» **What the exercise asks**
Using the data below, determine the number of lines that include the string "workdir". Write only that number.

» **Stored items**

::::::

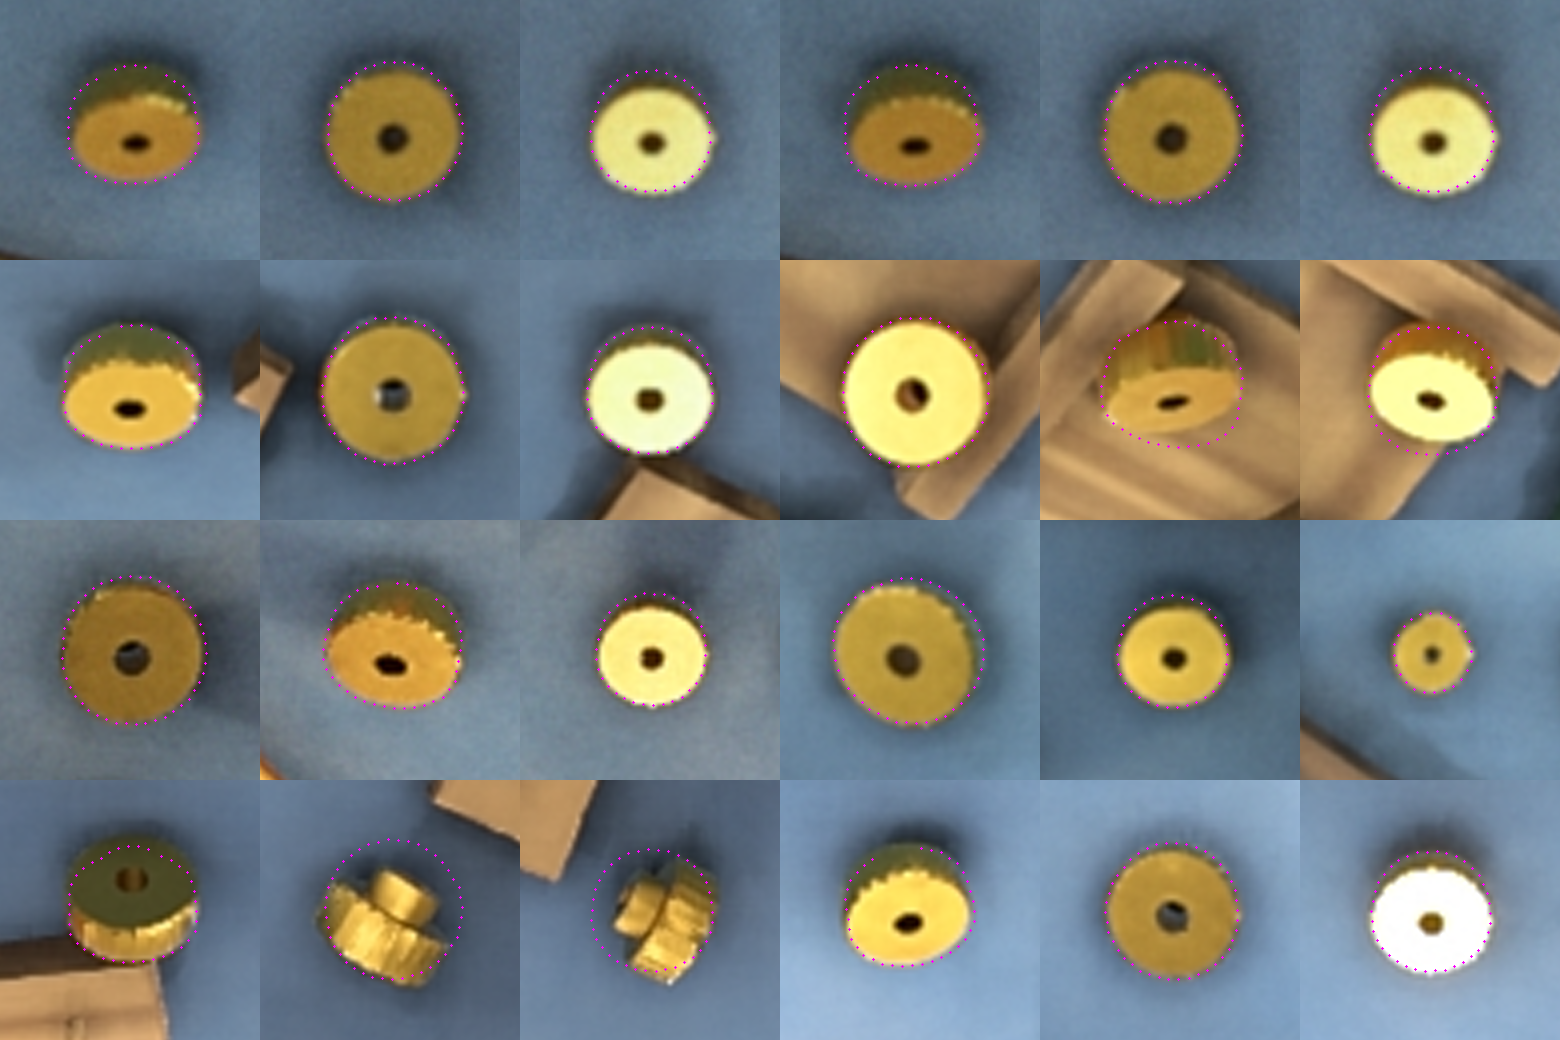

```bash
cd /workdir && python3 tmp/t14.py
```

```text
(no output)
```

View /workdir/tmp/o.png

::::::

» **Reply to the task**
2